Beiträge von Sparassis

    Die Temperatur ist völlig in Ordnung, meine Austern fruchten auch noch bei 20°C hervorragend. Und wenn die Pilze auf der Fertigkultur gut gewachsen sind, scheint der Standort schon einmal geeignet. Nach 6 Tagen ist es nicht ungewöhnlich, dass noch keine Pilze gewachsen sind. Das kann auch bei guten Bedingungen bis zu 2 Wochen dauern. Sprühst du die Kulturen regelmäßig (mindestens zweimal täglich) mit frischem Wasser ein? Austrocknen sollte die Substratoberfläche nämlich auf keinen Fall.

    Die Substratmischung ist für Champignons nicht geeignet (die brauchen ein Substrat mit etwa 85% Pferde- und 15% Hühnermist, das anschließend fermentiert wird). Und auch der Shiitake dürfte sich darauf schwertun, da er Kaffeesatz und Stroh nicht verwerten kann und normalerweise auf einer Mischung aus Buchenholz und Kleie kultiviert wird.
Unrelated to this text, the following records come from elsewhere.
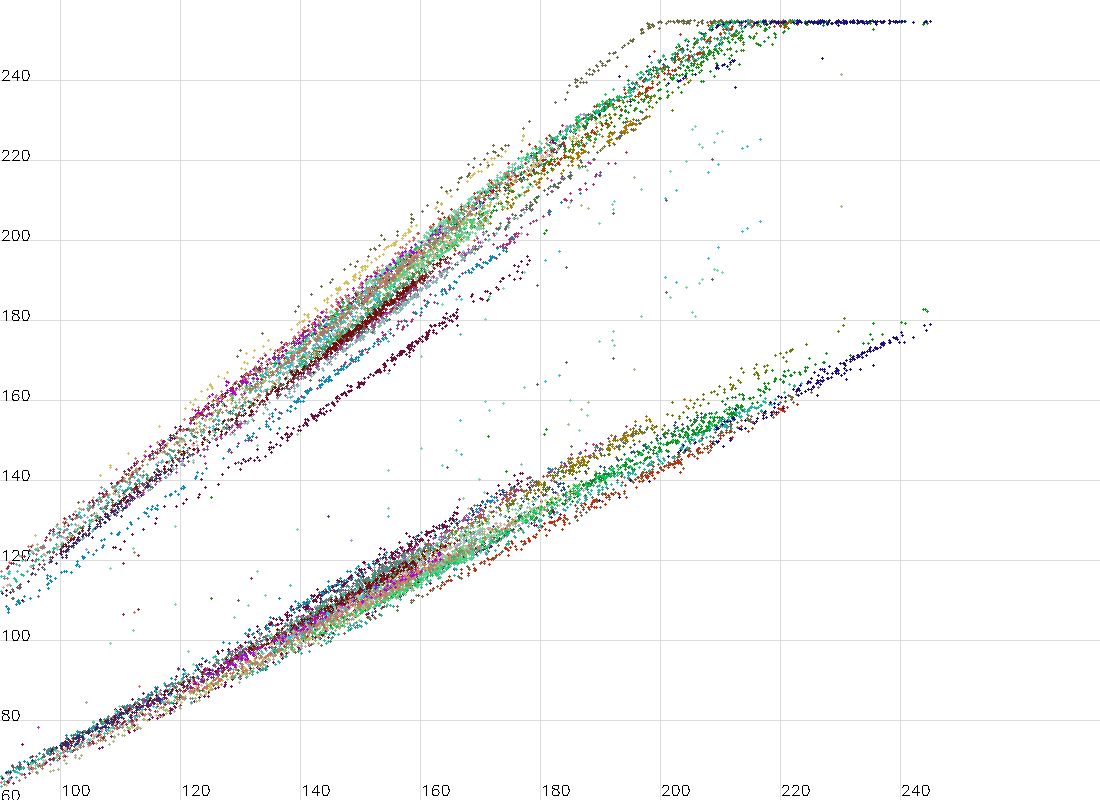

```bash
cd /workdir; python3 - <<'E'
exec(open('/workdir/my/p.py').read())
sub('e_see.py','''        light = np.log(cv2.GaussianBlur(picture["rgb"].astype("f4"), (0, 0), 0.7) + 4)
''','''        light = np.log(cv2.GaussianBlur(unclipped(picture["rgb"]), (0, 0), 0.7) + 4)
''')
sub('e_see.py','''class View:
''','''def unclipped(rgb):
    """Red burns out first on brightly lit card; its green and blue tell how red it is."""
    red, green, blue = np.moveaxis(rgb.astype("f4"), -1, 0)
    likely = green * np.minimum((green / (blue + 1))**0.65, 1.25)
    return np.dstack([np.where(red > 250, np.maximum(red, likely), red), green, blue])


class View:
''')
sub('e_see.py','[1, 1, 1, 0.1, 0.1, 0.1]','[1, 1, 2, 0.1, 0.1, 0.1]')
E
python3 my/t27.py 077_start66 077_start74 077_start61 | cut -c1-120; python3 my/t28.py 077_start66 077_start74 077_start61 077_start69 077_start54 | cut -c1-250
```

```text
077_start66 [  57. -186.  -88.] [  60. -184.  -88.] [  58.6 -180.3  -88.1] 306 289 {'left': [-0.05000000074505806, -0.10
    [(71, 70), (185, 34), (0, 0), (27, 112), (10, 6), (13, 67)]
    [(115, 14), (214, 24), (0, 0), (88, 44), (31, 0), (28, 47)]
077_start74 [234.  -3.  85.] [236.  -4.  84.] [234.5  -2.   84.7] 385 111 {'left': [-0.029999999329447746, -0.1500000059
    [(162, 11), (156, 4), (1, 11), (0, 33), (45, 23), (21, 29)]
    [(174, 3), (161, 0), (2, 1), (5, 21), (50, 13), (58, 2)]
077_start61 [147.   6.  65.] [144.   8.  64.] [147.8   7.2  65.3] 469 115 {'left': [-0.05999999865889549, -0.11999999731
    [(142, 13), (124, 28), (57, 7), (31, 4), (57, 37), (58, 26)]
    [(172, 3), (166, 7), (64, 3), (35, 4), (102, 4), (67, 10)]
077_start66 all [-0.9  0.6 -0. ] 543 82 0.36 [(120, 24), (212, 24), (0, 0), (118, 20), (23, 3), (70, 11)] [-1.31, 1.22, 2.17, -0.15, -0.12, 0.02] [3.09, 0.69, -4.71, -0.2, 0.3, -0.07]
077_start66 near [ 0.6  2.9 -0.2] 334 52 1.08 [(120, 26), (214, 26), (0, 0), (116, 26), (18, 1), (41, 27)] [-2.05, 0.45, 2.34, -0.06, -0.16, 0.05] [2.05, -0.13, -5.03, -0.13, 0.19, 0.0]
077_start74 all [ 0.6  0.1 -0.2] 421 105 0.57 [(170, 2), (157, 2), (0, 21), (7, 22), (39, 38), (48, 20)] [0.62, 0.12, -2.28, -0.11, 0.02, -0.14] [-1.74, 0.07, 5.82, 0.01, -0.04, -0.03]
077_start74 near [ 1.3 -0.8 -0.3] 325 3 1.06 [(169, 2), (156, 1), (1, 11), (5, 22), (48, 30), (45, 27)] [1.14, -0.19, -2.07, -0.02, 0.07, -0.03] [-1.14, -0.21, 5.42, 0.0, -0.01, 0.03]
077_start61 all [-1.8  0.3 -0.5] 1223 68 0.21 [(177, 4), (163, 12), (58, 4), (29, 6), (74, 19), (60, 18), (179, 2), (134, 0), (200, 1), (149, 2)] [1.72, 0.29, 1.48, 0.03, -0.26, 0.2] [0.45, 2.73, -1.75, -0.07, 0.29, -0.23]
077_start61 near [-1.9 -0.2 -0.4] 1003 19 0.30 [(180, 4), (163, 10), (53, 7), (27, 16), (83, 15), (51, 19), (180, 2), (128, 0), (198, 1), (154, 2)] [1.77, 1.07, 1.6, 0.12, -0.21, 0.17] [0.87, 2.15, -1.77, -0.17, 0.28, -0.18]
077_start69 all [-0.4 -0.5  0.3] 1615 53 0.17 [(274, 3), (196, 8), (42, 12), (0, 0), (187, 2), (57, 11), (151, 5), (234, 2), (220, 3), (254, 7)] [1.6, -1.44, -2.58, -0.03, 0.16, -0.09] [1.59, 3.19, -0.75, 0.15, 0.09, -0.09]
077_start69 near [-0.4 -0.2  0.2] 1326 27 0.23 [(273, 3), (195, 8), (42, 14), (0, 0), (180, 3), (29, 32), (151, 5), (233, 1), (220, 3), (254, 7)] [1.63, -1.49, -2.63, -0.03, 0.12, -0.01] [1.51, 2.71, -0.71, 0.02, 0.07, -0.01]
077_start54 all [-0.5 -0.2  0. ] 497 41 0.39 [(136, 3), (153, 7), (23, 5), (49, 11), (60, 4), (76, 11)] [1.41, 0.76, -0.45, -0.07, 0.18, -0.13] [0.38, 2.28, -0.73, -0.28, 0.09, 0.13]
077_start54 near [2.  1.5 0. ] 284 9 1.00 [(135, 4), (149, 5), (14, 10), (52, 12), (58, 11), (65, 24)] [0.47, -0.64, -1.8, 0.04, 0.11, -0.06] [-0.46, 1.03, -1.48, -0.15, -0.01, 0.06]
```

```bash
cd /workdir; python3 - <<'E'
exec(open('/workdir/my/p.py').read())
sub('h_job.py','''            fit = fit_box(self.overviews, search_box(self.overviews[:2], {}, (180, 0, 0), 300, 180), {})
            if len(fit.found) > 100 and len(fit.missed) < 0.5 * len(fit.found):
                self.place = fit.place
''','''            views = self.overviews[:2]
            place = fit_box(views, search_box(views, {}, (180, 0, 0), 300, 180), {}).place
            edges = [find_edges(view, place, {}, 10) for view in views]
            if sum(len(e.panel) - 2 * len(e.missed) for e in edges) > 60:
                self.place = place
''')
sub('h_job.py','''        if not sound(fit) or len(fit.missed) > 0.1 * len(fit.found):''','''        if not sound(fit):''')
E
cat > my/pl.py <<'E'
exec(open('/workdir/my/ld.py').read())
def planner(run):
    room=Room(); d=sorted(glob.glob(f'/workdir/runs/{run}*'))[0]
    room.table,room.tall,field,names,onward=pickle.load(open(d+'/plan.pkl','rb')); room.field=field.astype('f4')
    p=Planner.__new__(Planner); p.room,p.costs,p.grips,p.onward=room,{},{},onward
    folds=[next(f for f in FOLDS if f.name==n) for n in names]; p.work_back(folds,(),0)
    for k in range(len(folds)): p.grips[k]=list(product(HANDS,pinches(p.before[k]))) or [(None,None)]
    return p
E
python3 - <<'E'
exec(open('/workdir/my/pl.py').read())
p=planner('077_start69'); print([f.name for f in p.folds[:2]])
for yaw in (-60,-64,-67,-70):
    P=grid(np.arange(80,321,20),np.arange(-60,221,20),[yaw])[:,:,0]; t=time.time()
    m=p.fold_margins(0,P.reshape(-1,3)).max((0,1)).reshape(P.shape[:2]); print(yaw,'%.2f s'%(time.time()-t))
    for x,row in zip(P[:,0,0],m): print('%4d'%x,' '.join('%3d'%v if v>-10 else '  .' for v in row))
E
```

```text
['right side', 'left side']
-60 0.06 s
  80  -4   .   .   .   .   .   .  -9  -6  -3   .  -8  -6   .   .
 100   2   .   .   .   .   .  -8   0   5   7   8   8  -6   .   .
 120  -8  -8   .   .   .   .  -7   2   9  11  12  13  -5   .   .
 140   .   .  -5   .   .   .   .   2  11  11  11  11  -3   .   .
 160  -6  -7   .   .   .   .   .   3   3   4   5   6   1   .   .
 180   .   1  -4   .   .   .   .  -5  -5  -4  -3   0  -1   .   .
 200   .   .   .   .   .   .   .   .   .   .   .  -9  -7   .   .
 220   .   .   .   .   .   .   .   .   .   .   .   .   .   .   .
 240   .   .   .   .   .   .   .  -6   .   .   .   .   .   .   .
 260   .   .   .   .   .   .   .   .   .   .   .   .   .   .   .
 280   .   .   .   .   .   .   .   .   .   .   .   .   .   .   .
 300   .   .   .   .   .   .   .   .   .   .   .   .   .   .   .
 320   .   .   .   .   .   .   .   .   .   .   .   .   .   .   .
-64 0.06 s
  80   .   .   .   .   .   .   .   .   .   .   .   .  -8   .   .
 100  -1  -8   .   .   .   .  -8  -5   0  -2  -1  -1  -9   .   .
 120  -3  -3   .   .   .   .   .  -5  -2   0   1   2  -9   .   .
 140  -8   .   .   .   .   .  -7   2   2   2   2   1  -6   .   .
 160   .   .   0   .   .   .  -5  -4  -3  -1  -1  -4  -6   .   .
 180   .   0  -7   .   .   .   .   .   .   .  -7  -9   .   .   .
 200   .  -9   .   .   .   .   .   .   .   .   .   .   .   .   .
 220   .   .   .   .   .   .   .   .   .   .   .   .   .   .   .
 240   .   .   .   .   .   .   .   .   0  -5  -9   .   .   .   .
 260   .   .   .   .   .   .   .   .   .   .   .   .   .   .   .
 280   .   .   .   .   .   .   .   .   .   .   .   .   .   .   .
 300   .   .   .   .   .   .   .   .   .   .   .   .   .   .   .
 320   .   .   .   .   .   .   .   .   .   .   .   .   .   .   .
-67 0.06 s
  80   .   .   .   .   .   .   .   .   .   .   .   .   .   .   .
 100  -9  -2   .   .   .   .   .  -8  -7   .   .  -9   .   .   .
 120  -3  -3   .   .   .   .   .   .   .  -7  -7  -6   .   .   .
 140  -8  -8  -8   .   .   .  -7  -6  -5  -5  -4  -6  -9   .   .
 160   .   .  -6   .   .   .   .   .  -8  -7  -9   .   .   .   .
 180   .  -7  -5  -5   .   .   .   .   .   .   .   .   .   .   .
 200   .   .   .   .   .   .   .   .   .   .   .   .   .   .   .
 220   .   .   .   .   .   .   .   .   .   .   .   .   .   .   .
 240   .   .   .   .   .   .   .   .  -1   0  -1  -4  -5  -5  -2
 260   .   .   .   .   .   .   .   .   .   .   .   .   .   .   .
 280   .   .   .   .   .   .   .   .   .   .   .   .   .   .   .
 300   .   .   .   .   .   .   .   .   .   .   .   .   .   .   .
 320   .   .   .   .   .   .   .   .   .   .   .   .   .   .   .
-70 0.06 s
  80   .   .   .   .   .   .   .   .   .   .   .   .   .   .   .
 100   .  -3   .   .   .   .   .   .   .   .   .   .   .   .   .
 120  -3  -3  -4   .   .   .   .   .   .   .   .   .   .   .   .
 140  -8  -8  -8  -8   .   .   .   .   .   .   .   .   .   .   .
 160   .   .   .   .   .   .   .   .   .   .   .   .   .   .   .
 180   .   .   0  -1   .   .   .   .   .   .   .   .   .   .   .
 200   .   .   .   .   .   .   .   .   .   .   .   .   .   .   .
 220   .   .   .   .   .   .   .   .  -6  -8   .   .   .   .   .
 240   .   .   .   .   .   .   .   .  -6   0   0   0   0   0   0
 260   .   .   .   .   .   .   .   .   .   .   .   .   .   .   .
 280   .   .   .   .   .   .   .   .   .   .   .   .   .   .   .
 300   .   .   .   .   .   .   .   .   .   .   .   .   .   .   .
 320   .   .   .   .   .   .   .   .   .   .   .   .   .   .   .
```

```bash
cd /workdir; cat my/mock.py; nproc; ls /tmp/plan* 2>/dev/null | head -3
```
Grundsätzlich sehe ich mit deinem Substrat nur bei Austernpilz und Kräuterseitling gute Erfolgsaussichten.


    Kalk und Gips sind kein Problem, ein Anteil von 1% am Substratgewicht ist in Ordnung. Auch die Sterilisation sollte funktioniert haben. Die Temperatur zum Durchwachsen ist eigentlich ideal.


    Das Beimpfen mit altem Substrat bringt immer Kontaminationen in die neue Kultur ein, während das eigentliche Pilzmyzel bereits geschwächt ist. Grundsätzlich kann man damit Erfolg haben, aber auf Kaffeesatz und Kleie sollte man verzichten und sich stattdessen auf Substrate aus Holz und Stroh beschränken, die weniger kontaminationsanfällig sind. Frische Körnerbrut ist auf jeden Fall die bessere Wahl.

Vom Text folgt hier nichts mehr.